Entre las discusiones surgidas al calor de los nervios que provocó este ensayo, se descartó como improcedente la idea del señor Ponte de cobrar quinientas pesetas a cada visitante. «Yo lo decía —se disculpó él— para que no hubiera tanta mezcla». Pero se le rebatió el argumento invocando, aunque fuera con la boca chica, criterios de cristianismo, ya que el niño Dios había venido al mundo para desvanecer las diferencias entre pobres y ricos. Y sin embargo, a medida que avanzaban los días y no se podía entrar en los grandes almacenes más que a empellones, la diferencia entre los que pueden comprar algo y los que no pueden comprar nada se establecía como una evidencia que estallaba en fogonazos de colores.

El día anterior a la inauguración del tinglado, cuando ya habían quedado colocados definitivamente los actores entre un decorado espectacular, al principal protagonista del drama sagrado seguía sin encontrarle nadie un botón capaz de imprimirle movimiento. Tal como lo habían acostado en su cunita de pajas, pálido, como presa de desmayo, así continuaba, si bien es verdad que sus mejillas despedían una luz nacarada bastante llamativa. El señor Ponte, el más empeñado en arrancarle una sonrisa por débil que fuera y algún saludo a derecha e izquierda como los del Papa, acabó aceptando aquella contrariedad aunque a regañadientes. Ya no daba tiempo a pedir que mandaran otro niño Jesús de repuesto. Y después de todo, un recién nacido no tiene por qué moverse. «De todas maneras, los ojos bien podía abrirlos de vez en cuando, no sé qué le costaría —refunfuñaba un poco irritado ante el desagradecimiento de aquella criatura—. Esperemos que no se note mucho».

Los abrió, con gran sorpresa de todos, en cuanto empezó a desfilar delante de él una multitud incontrolada de visitantes cargados de paquetes que llevaban horas haciendo cola y empujándose unos a otros. Eran unos ojos azules y penetrantes de los que no tardaron en brotar lágrimas silenciosas. ¡Estaba llorando de verdad! Y en su rostro se pintaba el más trágico desconsuelo.

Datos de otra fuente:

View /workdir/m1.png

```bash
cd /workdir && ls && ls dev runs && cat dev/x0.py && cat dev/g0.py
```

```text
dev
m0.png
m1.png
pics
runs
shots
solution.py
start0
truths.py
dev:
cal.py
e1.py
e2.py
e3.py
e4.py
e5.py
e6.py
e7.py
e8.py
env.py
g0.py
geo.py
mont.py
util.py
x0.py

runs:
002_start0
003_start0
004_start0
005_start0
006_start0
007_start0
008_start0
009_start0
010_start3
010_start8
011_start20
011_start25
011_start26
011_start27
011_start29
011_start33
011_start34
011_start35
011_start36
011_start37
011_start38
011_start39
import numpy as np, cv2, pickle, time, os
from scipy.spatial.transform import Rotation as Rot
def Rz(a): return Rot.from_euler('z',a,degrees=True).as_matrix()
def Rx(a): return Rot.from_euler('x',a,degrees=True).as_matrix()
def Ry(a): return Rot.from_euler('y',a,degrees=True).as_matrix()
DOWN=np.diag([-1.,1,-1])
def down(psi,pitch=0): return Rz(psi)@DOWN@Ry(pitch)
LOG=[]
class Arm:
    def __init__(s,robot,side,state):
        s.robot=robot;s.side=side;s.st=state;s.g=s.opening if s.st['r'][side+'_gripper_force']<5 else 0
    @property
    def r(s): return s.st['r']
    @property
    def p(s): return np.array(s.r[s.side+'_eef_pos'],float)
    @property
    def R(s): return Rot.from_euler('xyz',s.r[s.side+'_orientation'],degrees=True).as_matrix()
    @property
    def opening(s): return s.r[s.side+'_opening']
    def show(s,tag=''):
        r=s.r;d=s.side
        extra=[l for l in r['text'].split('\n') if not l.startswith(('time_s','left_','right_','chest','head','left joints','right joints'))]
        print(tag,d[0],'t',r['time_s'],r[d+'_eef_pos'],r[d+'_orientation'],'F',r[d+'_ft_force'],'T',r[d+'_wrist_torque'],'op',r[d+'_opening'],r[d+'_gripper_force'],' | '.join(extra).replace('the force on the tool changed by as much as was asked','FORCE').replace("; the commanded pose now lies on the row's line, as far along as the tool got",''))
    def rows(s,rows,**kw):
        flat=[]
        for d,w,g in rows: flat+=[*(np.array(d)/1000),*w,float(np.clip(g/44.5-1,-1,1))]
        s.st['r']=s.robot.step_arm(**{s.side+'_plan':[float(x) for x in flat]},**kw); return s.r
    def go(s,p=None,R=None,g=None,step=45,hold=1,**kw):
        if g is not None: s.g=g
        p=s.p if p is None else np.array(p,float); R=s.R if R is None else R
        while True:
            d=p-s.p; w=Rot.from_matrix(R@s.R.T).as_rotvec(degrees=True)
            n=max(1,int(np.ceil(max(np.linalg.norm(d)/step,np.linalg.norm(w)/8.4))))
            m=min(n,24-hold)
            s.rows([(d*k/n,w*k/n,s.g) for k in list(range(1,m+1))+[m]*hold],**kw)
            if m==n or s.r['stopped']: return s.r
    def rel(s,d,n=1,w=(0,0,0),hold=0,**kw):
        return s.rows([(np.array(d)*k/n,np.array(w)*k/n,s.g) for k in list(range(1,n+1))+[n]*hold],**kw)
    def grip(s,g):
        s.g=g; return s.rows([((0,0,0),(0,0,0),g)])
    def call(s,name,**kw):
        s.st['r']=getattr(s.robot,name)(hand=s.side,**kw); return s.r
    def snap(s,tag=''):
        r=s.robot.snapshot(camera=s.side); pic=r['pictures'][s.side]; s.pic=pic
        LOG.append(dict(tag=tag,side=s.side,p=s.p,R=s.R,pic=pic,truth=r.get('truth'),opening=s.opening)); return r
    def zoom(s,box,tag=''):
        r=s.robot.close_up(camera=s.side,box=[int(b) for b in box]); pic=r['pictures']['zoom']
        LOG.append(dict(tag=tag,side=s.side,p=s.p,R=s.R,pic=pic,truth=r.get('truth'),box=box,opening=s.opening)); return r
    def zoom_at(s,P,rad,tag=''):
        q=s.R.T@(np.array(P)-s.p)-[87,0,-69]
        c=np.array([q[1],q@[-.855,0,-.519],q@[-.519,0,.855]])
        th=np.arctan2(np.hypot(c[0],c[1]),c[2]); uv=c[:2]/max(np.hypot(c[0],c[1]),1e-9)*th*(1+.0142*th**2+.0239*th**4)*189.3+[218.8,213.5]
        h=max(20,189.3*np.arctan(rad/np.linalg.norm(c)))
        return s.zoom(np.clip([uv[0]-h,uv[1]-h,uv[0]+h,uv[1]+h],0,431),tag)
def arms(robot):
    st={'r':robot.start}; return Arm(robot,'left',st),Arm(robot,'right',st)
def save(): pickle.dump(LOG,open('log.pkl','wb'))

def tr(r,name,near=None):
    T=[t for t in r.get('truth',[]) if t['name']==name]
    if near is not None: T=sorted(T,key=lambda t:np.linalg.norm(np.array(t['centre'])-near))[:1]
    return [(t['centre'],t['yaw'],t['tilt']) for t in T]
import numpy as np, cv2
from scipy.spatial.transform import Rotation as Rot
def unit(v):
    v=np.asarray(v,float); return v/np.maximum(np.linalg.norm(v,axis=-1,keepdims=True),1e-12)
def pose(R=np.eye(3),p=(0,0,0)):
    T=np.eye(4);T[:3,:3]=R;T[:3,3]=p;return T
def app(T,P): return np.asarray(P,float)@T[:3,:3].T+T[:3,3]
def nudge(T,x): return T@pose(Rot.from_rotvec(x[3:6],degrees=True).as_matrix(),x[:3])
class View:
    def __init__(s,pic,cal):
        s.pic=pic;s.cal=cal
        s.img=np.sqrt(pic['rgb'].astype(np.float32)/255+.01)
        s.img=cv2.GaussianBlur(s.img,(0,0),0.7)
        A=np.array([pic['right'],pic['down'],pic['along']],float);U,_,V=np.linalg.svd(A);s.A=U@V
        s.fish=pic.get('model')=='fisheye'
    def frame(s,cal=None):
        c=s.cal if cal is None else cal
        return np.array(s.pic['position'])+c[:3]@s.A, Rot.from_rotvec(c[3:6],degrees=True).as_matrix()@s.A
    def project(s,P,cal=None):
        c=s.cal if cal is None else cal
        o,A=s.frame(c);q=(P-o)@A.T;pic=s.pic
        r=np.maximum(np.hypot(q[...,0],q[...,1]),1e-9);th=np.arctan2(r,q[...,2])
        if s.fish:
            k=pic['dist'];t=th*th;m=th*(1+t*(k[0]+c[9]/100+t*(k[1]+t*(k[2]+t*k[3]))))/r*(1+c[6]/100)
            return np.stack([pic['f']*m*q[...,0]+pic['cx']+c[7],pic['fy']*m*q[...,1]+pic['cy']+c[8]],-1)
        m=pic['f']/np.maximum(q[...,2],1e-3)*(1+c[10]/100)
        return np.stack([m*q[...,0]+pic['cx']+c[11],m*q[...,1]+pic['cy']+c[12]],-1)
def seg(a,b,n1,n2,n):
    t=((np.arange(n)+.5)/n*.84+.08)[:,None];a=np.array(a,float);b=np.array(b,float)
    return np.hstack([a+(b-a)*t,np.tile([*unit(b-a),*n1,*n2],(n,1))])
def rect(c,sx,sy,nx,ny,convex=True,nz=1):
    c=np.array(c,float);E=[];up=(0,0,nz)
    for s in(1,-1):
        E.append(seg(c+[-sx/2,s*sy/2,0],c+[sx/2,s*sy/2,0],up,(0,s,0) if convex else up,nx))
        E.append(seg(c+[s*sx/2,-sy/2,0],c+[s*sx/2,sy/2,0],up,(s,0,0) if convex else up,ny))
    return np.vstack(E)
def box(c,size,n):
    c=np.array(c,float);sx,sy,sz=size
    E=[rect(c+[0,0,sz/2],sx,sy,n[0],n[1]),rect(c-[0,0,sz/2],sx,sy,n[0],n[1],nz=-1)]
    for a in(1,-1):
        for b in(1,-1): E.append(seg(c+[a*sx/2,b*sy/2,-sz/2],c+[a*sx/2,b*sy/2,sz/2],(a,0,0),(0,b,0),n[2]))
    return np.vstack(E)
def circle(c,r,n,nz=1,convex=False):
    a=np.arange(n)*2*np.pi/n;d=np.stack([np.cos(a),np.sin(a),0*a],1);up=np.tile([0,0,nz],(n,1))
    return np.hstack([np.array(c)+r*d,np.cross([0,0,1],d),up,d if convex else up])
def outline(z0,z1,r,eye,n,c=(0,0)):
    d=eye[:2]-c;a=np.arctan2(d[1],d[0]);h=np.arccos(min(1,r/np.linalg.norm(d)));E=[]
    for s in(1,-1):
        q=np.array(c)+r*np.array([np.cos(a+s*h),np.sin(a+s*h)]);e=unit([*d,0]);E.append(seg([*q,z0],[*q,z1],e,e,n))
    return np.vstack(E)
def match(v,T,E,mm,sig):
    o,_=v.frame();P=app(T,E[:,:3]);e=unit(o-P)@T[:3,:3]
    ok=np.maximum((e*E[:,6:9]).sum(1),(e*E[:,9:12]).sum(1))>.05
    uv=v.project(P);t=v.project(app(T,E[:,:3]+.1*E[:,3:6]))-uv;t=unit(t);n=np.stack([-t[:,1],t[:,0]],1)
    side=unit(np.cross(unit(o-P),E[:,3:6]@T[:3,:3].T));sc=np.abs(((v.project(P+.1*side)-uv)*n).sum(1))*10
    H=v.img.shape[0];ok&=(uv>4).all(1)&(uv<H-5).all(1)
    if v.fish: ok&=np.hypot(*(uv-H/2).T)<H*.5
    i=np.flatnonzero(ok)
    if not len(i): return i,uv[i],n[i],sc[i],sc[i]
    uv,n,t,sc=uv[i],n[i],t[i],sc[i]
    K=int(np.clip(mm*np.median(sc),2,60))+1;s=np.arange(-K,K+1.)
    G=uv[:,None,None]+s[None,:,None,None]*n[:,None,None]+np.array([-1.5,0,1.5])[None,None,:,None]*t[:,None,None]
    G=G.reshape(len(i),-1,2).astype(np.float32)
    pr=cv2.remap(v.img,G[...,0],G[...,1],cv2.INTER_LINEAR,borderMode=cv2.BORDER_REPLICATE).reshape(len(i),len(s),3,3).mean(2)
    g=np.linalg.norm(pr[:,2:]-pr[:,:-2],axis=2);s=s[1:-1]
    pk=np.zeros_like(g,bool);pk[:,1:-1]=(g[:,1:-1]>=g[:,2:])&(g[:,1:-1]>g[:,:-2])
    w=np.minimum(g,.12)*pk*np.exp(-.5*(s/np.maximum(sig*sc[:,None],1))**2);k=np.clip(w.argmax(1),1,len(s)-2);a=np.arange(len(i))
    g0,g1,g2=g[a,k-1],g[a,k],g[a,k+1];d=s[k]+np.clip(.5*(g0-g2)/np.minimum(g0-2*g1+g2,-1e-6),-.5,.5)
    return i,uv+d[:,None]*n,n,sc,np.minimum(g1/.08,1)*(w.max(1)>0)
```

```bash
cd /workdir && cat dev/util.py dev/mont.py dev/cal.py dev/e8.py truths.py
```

Toda incitación a fundirse con la música estereofónica de los villancicos quedó anulada por la aparición de aquel llanto intempestivo, que no daba señales de amainar y que literalmente estaba aguando la fiesta. No era llanto de niño sino de adulto: resultaba casi un escándalo.

—¡No me extraña que llore, joder, con la que ha formado! —exclamó despectivamente un visitante con pinta famélica, mientras otros caían de rodillas.

Pero aquel resultó estar borracho, tener ganas de bronca y oponer resistencia a la autoridad. Cuando se comprobó, además, que era de raza africana y no llevaba dinero encima ni papeles que pudieran identificarlo, pasó la noche en comisaría.

Únicamente el paje negro del rey Baltasar se volvió a mirarlo compasivamente cuando se lo llevaban.